This is doing a lot of work but I'm going to go with a charitable interpretation. I seriously doubt that we'll ever hit a state where replacing a 2 ton vehicle is cheaper than repairing it. And if we do, I'll have to re-evaluate my charitable interpretation, because something shady is likely going on.
The crazy thing is people don't even repair things that are cheaper to repair than replace. Our countertop icemaker broke and my wife wanted to throw it out. I fixed it with 20 minutes of time and a $15 motor from Amazon.
I think the broader trend isn't what's cheapest, its what is easiest, even if its more expensive. People in large part have no idea how to repair anything they own. This mass ignorance is leading to some pretty poor market incentives.
binary132 17 minutes ago [-]
A lot of it does come down to a cost / benefit analysis where time preference is extremely overweighted due to an abundance of seemingly free credit and, shall we say, a tragic dustbowl famine of available cognitive resources.
joe_mamba 33 minutes ago [-]
>I think the broader trend isn't what's cheapest, its what is easiest, even if its more expensive.
I don't think this is true. If this is the trend you're seeing it's probably because you're sampling through people with relatively high disposable income(or who don't mind endless credit card debt), who can just afford to throw away broken things when it's just a rounding error of their income.
But if you look at lower income people(with sane spending habits and financial literacy) you'll see how they first ask around if something can be repaired before they claw money from their checking account to buy something new.
My local facebook group is full of students asking if someone can fix their macbooks for cheap as they can't afford a new one or what Apple is quoting them, which is close in cost to buying a new one.
My minimum wage gf still had her barely functional Windows 7 notebook up until a year ago because she didn't feel like spending money to buy a new one if I could just keep fixing it.
Some broke people try not to buy new things if they can, but some are broke because they can't stop buying new things.
joe_mamba 42 minutes ago [-]
>There's a reason everyone calls them mobile phones with wheels.
Which is why I'm so baffled how and why the EU has spent so much time and effort regulating batteries and charging ports for phones, but still ignores this massive issue of ease of repairability and right to repair of personal vehicles that has been plaguing car owners since the ICE days and is now only getting worse with EVs, that's costing us a lot more money than what's costing users to pay Apple to replace your cracked display and dead battery.
It feels like they just keep going for the lowest hanging fruits to score easy wins that don't impact local industry, while ignoring the entire forest behind them.

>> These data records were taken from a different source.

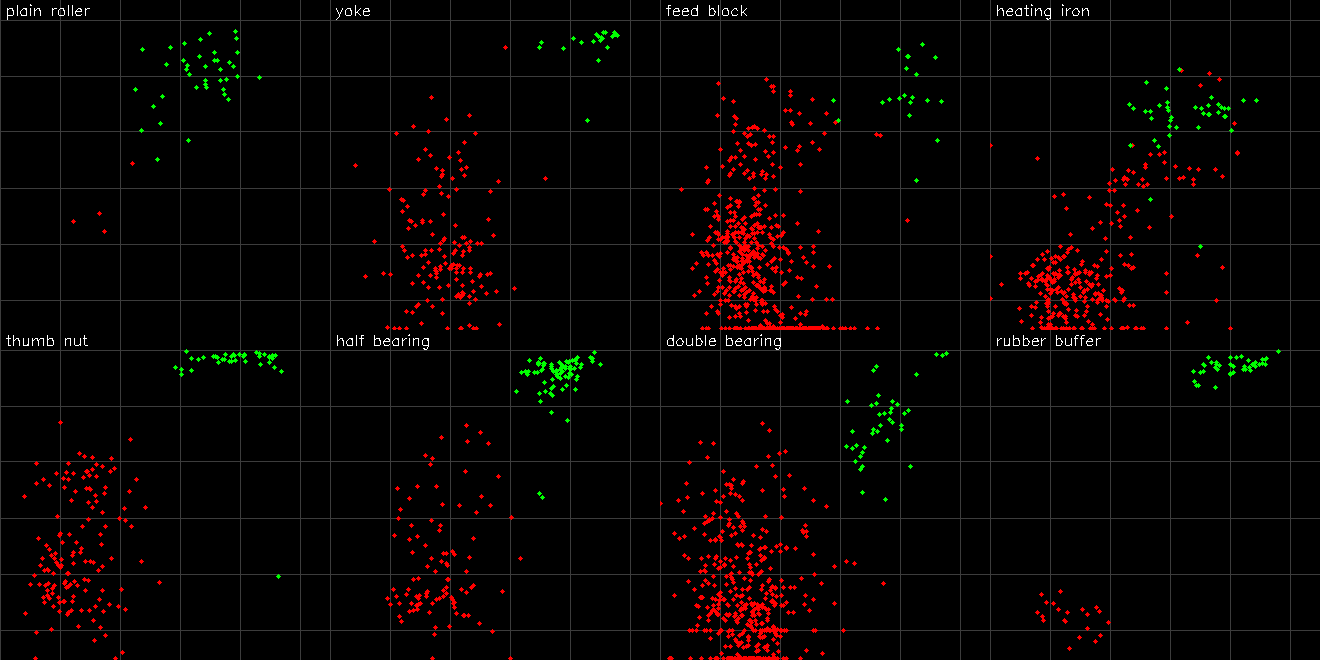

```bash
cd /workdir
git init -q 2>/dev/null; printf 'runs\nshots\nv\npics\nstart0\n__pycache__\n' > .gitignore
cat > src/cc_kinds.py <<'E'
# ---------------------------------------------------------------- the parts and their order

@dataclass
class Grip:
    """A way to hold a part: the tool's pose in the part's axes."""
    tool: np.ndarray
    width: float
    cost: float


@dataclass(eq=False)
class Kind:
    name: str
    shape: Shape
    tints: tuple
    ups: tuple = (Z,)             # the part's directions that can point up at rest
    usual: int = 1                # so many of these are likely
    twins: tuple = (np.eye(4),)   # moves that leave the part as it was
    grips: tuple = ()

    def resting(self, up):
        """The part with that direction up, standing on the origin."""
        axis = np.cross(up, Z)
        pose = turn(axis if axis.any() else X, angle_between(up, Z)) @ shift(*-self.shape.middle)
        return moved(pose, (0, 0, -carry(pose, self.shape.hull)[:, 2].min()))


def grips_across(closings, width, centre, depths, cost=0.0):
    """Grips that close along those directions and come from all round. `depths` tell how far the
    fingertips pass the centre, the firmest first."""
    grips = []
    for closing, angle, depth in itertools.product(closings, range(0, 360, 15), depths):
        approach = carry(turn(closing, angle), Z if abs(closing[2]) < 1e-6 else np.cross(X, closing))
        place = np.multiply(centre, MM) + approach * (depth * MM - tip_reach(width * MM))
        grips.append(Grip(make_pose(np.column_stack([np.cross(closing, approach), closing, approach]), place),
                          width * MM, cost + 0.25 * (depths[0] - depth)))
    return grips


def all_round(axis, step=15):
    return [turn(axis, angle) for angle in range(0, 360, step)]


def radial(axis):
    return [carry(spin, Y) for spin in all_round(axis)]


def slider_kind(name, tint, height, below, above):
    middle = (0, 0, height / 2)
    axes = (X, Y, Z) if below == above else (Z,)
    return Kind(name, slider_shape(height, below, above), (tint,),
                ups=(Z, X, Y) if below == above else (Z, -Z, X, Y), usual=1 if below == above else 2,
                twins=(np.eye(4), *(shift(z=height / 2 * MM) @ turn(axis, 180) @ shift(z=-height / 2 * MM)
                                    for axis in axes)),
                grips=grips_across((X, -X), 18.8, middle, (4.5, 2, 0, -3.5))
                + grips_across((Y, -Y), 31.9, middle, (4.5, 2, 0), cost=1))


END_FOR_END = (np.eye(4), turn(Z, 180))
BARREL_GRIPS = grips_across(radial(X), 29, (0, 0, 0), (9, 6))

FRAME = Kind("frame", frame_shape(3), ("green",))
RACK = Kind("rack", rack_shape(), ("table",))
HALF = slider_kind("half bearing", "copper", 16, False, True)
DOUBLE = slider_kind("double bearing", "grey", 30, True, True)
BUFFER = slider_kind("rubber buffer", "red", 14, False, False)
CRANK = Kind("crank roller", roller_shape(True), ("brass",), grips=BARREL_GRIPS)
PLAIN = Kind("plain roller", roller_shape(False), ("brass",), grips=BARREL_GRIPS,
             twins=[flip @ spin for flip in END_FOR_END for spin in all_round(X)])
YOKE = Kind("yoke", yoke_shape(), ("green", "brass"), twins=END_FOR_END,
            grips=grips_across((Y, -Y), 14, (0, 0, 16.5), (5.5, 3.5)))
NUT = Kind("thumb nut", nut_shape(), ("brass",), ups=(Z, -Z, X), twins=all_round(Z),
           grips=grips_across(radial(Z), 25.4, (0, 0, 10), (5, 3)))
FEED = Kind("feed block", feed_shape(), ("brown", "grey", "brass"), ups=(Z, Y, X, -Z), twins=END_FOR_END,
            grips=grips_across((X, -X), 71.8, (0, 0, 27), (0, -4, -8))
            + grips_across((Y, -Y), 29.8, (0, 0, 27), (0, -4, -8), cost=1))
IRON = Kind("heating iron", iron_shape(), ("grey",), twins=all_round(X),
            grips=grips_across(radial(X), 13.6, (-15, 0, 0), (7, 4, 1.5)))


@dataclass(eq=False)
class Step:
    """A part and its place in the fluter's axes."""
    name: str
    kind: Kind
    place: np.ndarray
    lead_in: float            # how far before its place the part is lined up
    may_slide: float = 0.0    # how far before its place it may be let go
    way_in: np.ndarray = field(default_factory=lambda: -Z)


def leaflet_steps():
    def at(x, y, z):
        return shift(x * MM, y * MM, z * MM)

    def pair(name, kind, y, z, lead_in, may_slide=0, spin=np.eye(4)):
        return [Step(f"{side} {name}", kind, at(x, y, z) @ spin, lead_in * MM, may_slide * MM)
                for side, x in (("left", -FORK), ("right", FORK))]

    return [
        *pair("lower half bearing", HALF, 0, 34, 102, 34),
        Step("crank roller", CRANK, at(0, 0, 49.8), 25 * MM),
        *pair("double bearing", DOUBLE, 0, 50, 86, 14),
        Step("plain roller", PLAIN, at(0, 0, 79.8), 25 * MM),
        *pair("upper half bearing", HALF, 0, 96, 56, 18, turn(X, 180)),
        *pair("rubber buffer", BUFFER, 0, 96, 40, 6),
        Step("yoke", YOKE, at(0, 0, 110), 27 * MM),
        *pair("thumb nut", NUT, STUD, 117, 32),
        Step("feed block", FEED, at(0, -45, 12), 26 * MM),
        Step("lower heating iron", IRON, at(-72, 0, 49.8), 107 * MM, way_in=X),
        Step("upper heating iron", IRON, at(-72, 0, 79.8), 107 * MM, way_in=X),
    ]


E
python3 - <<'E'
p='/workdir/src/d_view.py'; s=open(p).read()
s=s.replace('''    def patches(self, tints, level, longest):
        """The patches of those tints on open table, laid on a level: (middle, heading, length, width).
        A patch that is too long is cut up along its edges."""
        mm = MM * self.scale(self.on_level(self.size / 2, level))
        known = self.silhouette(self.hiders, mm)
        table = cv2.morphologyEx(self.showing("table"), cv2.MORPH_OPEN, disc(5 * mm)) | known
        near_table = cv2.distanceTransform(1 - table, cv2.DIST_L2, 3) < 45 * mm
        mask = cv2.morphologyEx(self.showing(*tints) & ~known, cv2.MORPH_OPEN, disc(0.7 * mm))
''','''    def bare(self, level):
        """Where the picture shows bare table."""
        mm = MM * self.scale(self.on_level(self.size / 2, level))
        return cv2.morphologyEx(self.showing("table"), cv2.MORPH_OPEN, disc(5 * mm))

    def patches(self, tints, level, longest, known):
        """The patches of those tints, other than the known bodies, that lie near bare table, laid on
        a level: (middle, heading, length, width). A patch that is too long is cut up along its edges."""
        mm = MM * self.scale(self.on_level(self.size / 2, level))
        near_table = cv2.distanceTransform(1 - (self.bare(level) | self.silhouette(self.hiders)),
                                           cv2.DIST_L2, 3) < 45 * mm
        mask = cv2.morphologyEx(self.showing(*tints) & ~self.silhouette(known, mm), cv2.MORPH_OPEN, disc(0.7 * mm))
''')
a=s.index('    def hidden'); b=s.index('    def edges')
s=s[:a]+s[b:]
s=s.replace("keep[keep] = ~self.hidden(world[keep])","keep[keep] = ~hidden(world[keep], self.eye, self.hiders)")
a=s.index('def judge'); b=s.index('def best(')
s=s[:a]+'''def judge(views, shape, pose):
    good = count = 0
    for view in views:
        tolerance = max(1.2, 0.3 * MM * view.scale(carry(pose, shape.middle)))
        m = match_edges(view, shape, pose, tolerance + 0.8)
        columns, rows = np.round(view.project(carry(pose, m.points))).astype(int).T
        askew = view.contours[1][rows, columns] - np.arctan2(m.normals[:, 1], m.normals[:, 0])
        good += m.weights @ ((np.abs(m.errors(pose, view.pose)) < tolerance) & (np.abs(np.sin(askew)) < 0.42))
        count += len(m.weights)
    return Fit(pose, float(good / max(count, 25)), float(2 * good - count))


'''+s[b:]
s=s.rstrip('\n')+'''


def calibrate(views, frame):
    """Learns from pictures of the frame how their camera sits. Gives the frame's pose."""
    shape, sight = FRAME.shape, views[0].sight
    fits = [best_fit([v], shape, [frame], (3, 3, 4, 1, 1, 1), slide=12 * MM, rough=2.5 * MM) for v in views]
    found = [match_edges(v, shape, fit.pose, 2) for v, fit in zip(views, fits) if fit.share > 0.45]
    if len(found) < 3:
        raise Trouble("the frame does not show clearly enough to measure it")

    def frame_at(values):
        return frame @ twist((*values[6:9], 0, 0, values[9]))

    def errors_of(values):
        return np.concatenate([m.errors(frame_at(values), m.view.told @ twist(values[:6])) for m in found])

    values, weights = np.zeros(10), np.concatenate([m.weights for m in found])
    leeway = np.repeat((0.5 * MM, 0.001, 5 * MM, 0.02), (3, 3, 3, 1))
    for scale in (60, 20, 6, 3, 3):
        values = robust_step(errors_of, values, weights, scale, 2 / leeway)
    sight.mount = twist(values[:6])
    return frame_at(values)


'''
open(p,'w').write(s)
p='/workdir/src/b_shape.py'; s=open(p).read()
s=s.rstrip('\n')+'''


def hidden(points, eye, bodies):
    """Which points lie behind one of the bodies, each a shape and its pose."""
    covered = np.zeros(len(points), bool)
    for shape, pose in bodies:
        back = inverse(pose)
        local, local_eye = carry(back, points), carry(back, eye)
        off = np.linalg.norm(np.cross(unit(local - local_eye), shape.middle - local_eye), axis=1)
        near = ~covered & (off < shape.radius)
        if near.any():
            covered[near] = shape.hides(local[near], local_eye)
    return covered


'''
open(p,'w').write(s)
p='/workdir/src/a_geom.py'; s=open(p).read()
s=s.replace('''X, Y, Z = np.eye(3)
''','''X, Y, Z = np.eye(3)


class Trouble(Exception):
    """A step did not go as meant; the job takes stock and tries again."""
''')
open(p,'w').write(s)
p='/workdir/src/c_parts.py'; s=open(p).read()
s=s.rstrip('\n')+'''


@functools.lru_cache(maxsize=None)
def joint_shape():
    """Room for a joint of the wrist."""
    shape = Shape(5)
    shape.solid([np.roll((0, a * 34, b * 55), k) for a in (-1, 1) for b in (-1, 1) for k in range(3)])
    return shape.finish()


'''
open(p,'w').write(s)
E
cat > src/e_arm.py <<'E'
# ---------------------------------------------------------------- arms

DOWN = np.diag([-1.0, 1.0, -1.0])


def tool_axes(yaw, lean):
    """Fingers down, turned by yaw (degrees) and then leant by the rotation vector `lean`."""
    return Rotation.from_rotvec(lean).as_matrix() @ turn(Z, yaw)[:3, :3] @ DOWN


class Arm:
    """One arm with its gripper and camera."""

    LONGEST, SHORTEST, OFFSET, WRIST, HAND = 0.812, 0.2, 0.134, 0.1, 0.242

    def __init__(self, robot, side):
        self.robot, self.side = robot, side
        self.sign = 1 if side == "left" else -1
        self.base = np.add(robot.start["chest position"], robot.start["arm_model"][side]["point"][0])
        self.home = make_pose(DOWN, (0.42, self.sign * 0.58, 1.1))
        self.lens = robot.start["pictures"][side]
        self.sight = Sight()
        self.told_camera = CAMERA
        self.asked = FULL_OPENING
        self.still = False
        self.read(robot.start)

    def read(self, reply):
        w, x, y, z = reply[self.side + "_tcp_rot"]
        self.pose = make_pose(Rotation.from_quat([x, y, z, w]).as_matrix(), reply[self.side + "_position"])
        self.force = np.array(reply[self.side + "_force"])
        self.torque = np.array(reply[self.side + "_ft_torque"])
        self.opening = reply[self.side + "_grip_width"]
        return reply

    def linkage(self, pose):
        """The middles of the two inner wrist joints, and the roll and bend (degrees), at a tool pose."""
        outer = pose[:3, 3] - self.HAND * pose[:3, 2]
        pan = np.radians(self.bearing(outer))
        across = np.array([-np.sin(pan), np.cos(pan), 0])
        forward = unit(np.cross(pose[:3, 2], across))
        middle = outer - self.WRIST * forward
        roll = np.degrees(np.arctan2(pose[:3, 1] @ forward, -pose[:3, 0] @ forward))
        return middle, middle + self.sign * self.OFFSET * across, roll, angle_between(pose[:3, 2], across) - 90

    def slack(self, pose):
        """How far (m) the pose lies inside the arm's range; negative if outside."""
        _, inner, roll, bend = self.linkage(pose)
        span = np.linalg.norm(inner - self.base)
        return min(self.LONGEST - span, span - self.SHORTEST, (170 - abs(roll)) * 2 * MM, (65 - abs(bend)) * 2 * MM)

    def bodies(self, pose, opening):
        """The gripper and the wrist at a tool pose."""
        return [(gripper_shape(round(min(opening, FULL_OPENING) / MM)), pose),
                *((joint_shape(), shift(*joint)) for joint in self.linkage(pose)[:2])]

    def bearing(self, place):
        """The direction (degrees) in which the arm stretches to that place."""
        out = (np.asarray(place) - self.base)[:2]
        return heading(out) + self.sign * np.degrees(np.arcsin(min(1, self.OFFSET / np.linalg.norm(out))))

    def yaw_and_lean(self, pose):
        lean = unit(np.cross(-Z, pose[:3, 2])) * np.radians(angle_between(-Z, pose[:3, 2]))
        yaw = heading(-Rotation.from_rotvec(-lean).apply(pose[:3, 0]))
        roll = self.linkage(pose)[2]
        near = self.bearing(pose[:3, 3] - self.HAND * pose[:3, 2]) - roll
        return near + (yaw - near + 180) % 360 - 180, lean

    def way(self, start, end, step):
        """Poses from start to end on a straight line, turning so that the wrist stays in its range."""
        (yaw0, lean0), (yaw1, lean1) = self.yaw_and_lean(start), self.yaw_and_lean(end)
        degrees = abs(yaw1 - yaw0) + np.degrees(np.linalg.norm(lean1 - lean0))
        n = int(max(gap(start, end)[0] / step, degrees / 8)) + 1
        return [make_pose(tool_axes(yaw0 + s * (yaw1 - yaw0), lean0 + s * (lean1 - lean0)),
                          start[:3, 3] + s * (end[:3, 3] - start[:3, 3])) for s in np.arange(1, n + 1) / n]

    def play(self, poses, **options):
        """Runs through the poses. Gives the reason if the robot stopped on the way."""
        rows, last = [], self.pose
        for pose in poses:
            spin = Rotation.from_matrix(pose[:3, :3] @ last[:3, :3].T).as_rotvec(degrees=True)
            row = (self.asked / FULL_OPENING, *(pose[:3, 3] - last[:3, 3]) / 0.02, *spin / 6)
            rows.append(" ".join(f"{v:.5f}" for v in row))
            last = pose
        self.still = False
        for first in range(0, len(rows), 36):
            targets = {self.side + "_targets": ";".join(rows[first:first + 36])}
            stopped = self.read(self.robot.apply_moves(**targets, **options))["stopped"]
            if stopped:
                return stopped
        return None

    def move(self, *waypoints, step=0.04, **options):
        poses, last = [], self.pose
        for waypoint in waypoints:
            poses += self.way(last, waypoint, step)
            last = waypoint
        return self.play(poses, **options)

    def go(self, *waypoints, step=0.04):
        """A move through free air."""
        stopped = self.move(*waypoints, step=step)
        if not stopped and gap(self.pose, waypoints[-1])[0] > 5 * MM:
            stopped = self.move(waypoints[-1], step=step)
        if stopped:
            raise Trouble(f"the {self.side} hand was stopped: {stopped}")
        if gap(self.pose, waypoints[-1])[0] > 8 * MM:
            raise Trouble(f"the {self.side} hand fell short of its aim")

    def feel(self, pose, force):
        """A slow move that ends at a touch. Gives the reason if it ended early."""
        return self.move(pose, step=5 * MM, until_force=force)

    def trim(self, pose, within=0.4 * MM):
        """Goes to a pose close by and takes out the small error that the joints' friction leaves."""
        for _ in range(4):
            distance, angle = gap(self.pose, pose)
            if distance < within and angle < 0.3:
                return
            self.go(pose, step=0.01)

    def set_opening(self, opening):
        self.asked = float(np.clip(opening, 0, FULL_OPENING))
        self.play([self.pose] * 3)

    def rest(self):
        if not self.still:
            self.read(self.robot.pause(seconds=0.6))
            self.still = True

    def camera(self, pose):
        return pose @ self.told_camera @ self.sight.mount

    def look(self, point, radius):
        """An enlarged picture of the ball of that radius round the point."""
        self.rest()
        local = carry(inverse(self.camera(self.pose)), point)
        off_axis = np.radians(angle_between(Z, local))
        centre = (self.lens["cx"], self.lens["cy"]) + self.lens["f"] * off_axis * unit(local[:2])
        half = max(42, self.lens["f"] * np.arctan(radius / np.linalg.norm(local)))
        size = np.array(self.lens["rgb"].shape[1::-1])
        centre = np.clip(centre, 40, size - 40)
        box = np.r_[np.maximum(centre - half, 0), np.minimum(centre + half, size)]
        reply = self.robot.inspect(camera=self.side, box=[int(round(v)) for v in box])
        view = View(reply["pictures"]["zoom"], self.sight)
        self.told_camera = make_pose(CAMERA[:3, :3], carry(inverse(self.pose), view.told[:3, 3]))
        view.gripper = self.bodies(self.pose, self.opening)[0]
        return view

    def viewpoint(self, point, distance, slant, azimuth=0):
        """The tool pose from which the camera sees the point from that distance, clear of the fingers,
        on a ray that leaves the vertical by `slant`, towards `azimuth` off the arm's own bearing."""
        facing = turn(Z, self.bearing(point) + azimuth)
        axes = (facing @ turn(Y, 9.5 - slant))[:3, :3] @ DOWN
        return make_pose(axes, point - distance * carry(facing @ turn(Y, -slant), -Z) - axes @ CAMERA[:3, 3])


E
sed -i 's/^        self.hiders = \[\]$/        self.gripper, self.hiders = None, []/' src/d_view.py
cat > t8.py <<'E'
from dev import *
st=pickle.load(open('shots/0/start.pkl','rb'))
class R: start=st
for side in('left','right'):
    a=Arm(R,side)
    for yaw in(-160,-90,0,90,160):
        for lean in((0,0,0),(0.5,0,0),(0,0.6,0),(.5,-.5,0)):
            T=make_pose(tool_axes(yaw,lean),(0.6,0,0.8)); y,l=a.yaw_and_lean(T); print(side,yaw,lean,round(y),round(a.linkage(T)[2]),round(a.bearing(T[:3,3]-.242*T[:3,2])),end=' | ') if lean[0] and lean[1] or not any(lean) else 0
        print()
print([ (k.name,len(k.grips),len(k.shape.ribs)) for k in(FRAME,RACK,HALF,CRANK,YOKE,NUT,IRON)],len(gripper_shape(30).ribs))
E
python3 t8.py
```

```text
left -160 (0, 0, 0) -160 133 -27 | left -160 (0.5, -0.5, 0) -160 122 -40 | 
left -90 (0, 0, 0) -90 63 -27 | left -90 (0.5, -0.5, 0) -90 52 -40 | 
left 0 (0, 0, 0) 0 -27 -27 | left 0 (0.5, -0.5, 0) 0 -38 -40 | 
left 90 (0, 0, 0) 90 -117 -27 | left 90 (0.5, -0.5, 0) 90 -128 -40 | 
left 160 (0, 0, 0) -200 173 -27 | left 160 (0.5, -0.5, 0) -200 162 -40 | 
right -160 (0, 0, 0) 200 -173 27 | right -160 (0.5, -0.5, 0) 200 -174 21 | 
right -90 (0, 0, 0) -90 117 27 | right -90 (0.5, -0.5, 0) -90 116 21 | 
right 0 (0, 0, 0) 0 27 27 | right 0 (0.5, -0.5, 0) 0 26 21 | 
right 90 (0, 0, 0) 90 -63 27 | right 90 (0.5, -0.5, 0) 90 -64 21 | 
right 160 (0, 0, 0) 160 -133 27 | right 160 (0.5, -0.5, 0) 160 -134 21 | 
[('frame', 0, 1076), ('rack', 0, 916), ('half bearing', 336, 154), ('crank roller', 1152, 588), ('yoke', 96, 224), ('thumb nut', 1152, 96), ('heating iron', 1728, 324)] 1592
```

Jarvis, pull up on the central HUD how much the EU car industry spent on lobbying in the EU over the last 15 years.
XorNot 11 seconds ago [-]
The EU has scored wins there though.
The mobile phone industry turns product into landfill on a yearly or more frequent basis.
People might do a yearly model swap on a car, but the car itself stays on the road for 10-20 years.
Changing how it's built needs to be done cautiously, but also has a much longer payback period.
binary132 1 hours ago [-]
I’m very confused as to why this is downvoted but I tossed you an upvote since I do my best to work against the constant brigading I always see on this forum.
2 hours ago [-]
_3u10 57 minutes ago [-]
All you need to know is that BYD cars are good enough that the US had to effectively ban them.
tedggh 34 minutes ago [-]
I don’t think BYD would be a hit in the US as they are in Europe. It’s an entirely different market. They may be relatively successful just not to the point of taking an important market share, they would probably be like Mazda. Many of the subsides for Chinese EV ended this year too, and they are now realizing price alone is not a differentiator. So even if BYD eventually makes it to the US, they will be priced close to other brands like KIA and Tesla, but without the advantage of the brand and strong local presence. So no, there’s no concerns with BYD and we may see them sooner than later in the US.
gravelc 7 minutes ago [-]
BYD only entered the Australian car market in 2022.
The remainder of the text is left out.